In 1599 the fortress on the Schlossberg was inherited by the Palffy family, and Jews were allowed to return to two quarters of the fortress area – Schlossberg and Zuckermandel. In 1670, when the Jews of Vienna were expelled, Jewish refugees found sanctuary in the Schlossberg quarter. In 1707 Count Palffy protected some 200 Jewish families, most of whom were refugees. Discriminated against by the local merchants, many Jews had to find sources of income beyond city and state boundaries. Taxes imposed on the local Jews brought the community to the brink of bankruptcy, and local merchants continued harassing the Jews.
At the end of the 18th century the restrictions on Jewish residency in Bratislava were gradually lifted. Hundreds of Jews took shelter behind its walls, and by the beginning of the 19th century there were more than 2,000 Jews living in the city. Centers for Jewish learning were established, attracting famous rabbis. Between 1806 and 1839 Rabbi Moses Sofer (Schreiber) - also known as the Chatam Sofer - was Bratislava’s chief rabbi. In the pogroms which took place in the shadows of the 1848-1849 revolution, the Jews of Bratislava were attacked and their property was looted and destroyed.
In 1864 an ornate synagogue with hundreds of seats was built on Zámocká Street. A group of liberal intellectuals founded a primary school in the spirit of the enlightenment and were met with opposition from the community’s rabbi, Rabbi Abraham Sofer, the son of the Chatam Sofer. Following the General Jewish Congress of Budapest (1868/1869), which was attended also by delegates of the Jewish community in Bratislava, a split developed within the Jewish community of Bratislava. Most of the Jews – between 900 and 1000 families – belonged to the Orthodox community, while some 60 families belonged to the Neolog community. Both communities existed side by side until the onset of the Holocaust. In 1897 Ahavat Zion was formed - the first Zionist group active in the city.

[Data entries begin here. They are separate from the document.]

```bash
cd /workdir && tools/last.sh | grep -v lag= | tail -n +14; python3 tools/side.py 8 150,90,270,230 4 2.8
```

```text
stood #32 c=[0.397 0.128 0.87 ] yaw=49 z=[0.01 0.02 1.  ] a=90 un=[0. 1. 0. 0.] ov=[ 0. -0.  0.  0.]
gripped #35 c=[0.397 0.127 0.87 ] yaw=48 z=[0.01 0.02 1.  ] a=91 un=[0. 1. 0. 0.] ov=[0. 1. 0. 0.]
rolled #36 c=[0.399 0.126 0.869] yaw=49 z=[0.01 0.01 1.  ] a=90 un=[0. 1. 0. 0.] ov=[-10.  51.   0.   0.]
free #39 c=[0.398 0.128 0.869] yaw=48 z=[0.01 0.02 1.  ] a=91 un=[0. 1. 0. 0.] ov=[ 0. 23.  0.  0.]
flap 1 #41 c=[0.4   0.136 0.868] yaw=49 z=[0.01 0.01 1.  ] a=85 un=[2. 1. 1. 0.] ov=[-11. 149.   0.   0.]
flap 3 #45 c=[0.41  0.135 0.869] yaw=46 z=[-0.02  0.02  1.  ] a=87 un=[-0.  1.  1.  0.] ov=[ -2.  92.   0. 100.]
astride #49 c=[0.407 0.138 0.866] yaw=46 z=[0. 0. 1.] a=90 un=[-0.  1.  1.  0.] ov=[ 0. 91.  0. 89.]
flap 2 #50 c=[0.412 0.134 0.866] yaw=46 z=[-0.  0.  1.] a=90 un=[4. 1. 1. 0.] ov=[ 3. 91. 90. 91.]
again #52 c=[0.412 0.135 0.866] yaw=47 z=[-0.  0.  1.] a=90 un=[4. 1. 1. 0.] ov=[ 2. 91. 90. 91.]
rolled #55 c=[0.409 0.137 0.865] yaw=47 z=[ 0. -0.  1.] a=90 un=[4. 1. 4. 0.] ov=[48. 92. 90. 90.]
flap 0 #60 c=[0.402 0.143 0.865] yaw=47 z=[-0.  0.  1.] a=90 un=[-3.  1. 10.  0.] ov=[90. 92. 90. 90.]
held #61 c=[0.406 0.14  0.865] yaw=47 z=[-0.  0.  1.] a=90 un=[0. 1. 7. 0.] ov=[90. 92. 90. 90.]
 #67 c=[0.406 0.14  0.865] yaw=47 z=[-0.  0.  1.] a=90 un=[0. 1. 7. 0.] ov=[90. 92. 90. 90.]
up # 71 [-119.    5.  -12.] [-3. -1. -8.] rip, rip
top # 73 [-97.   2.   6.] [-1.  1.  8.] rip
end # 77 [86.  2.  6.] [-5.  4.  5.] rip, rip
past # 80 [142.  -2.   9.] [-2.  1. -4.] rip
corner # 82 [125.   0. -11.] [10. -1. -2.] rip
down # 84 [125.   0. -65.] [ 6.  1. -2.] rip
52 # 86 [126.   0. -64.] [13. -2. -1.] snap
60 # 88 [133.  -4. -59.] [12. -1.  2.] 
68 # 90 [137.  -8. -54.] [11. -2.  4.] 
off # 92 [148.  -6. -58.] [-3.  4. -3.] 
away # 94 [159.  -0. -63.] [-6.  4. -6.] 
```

From the beginning of the 20th century the social and financial situation of the Jews of Bratislava began to improve. Many of them attended university and acquired training in the liberal professions, and some Jews attained leading positions in the civil administration. In the 1900 elections, 24 Jews were elected to the city council. Jews made their mark in the commercial life of the city and the greater metropolitan region. In 1910 there were 8,027 Jews living in the city. During the First World War hundreds of Jews from Bratislava were drafted into the Austro-Hungarian Army; some 50 of them fell in battle.